What You Need to Know About Surviving Breast Cancer
Though I hope you never get diagnosed with breast cancer, here are a few critical things to know if you do:

  • Don’t put off your yearly mammogram. According to a recent MedStar Health survey, 59% of women over 40 say they “forgo the recommended routine exam on a yearly basis;” 23% have never had a mammogram! Please don’t let this be you. Catching cancer early really does change the outcome.
  • If you have dense breasts, insist on a follow up sonogram or MRI. The lump I felt was nothing. It was the MRI that picked up cancer. Later on, I heard from the NOLA PA that when the radiologist who did the MRI biopsy got the positive results she “freaked out” because even she didn’t think the spot was anything! 
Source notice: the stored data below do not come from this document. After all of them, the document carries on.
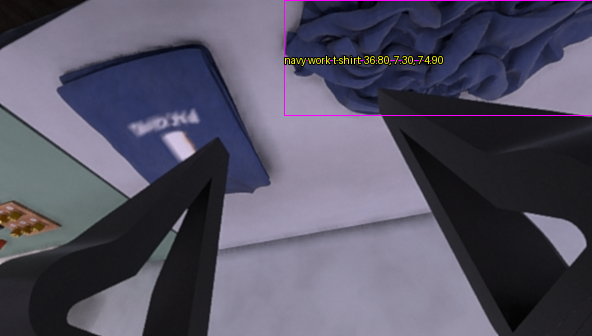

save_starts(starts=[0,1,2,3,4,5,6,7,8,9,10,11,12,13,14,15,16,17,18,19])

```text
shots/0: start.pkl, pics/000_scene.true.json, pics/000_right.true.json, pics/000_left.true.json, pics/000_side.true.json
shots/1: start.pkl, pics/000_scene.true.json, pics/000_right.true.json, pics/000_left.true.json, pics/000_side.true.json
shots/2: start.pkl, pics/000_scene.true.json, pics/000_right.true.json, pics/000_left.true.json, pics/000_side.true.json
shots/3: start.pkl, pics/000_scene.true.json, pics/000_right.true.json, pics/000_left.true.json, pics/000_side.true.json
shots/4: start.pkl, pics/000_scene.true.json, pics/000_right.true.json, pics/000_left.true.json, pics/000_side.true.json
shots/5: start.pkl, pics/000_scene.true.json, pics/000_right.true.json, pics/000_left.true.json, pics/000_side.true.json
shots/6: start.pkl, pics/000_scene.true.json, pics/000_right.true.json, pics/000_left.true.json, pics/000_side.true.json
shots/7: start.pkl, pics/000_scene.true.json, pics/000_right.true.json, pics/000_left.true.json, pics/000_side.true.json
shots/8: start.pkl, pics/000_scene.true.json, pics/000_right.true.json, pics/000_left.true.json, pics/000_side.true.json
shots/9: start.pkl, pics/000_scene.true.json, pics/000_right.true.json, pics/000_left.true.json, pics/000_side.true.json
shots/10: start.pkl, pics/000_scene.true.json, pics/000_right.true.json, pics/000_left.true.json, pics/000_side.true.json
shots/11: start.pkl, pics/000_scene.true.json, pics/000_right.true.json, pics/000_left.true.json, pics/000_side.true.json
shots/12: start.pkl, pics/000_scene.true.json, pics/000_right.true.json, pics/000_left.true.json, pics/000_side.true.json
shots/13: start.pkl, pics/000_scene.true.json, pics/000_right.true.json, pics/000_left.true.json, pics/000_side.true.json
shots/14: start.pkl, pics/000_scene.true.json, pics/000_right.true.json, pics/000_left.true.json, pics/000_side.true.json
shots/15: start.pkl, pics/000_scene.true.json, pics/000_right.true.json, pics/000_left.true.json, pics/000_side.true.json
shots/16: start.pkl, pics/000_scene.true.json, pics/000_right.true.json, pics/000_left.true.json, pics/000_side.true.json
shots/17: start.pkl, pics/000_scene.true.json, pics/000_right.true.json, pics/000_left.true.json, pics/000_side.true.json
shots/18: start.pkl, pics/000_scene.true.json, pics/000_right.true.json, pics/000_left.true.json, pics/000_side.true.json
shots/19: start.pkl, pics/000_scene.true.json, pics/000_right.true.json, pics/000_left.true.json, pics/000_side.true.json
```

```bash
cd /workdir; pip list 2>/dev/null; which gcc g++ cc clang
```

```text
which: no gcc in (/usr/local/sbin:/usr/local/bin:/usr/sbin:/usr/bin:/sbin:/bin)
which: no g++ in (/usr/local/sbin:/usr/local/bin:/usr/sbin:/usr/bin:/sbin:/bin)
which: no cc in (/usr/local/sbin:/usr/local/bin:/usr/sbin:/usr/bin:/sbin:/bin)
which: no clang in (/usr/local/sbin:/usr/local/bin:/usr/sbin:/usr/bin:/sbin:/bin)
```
  • If something doesn’t feel right, push your doctors. If I hadn’t pushed my GP and the radiologist for next steps, I might be dealing with something harder to treat.  
  • Start with the best cancer center you can find. At MD Anderson, they say where you are treated first for cancer matters most. That’s because you never know if you’ll need a super-duper specialist to handle some funky variation (luckily mine was a boring, vanilla, everyday species). And you want deep, deep knowledge. MD Anderson claims to see more cancers in a day than many doctors see in a lifetime. I have friends with stage zero DCIS who were given six weeks of radiation compared to just one of mine. When I asked my radiologist why, she said, “Maybe they aren’t up on the latest research.” 
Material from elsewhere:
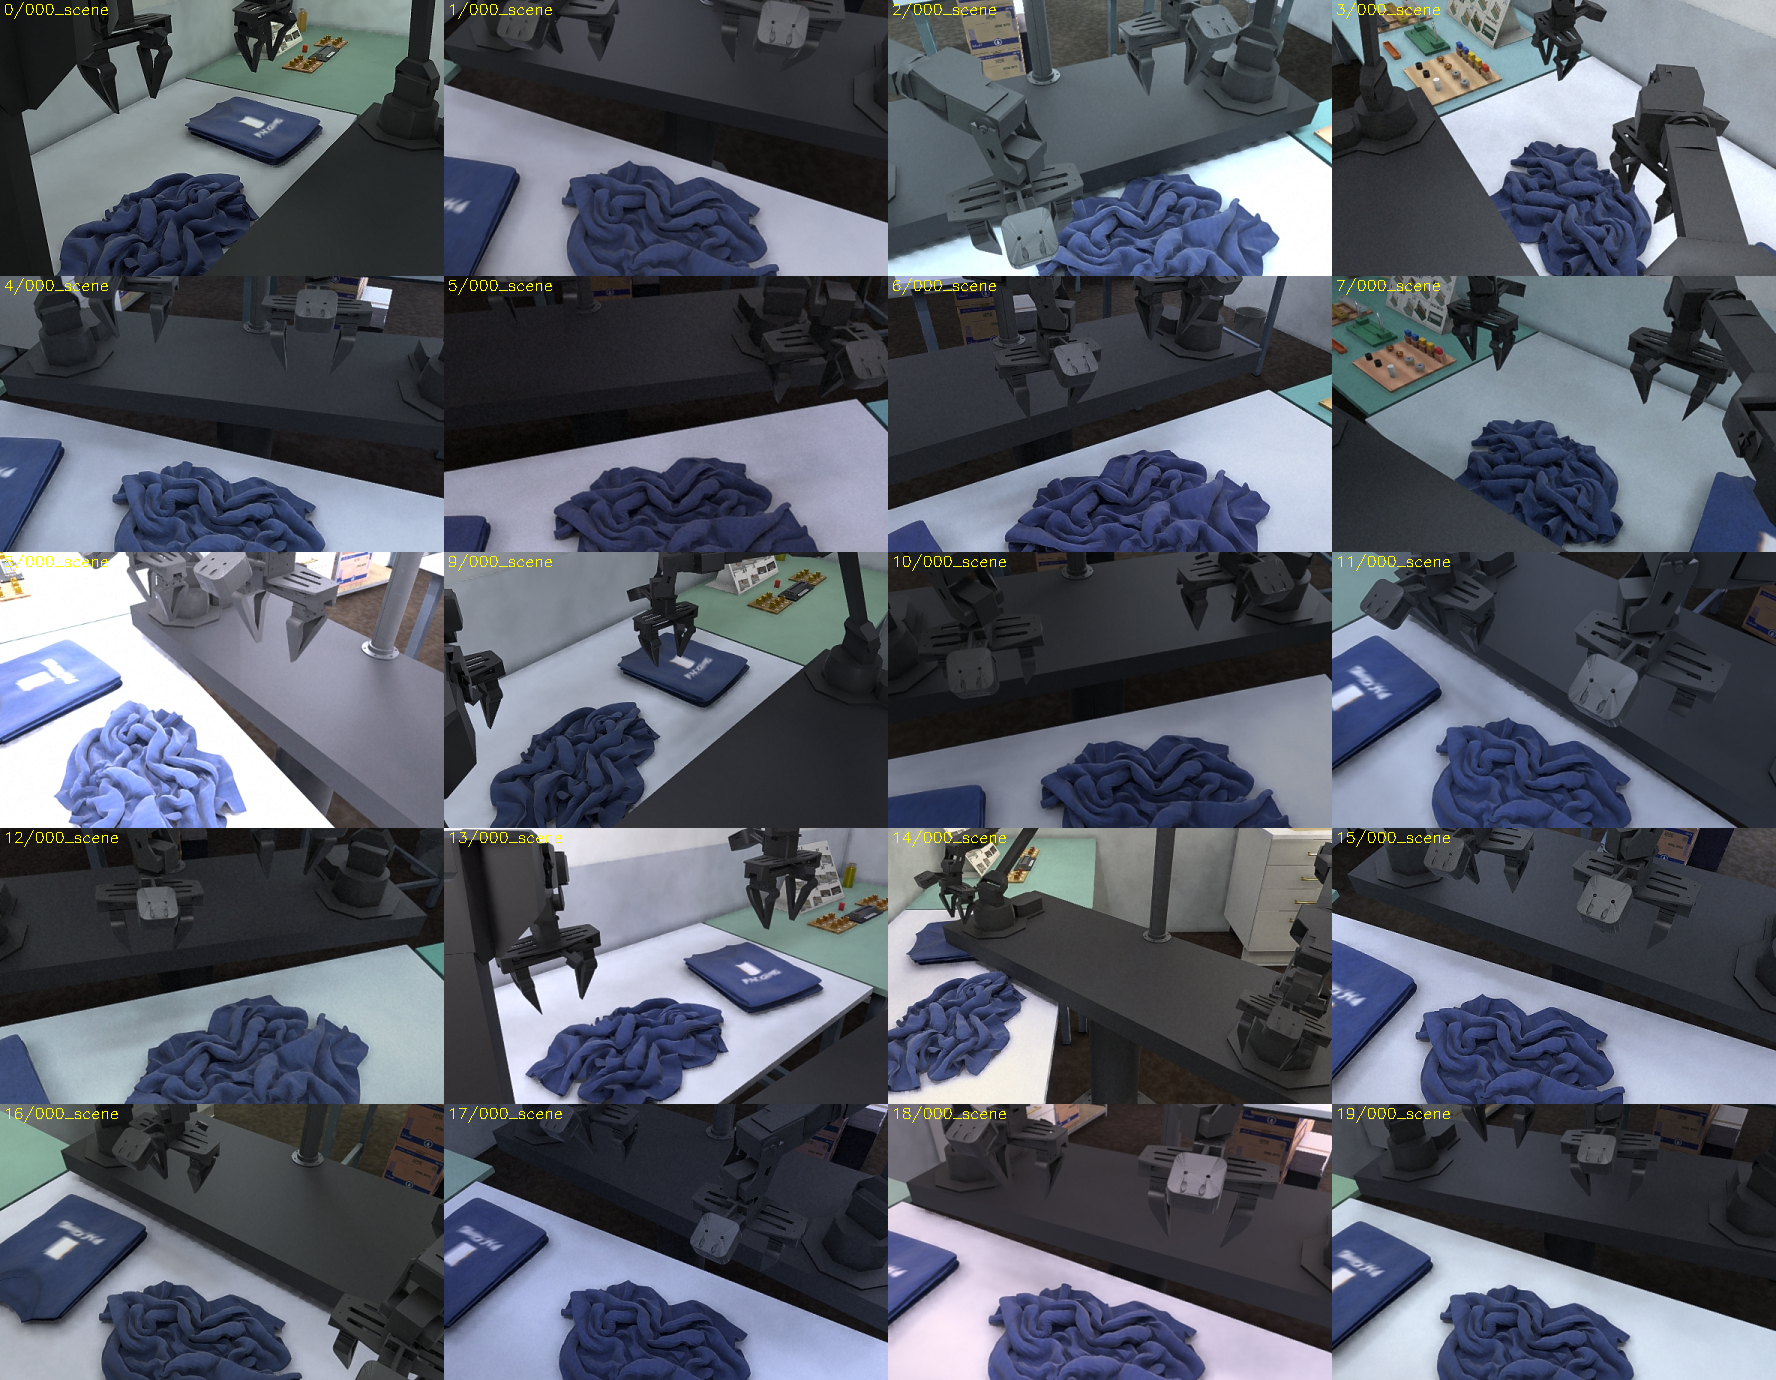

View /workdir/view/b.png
  • Don’t be afraid to ask questions. I’m a big researcher. That’s how I make my way in the world. Some of the doctors were surprised: “Wow, you’re really up on things.” None of them were challenged by my knowledge and were happy to explain whatever detail I needed.
  • Know that in many cases, cancer may not be an emergency. For me, part of the freak out was the slow pace of treatment. When I really dug into it, however, friends with MDs told me that the three weeks I would have had to wait for biopsies in NOLA wasn’t going to make a difference in outcome. What they did say, however, is that you can’t get those three weeks of awful worry back, either. Ask your provider: Is this an emergency or can we take our time for next steps?  
  • Reach out to your friends for help. If you’re over the age of 40, your friends or colleagues have been here already. They’re just not talking. Put it out there and see the survivors among you. I can tell you from experience, not all breast cancer is a death sentence.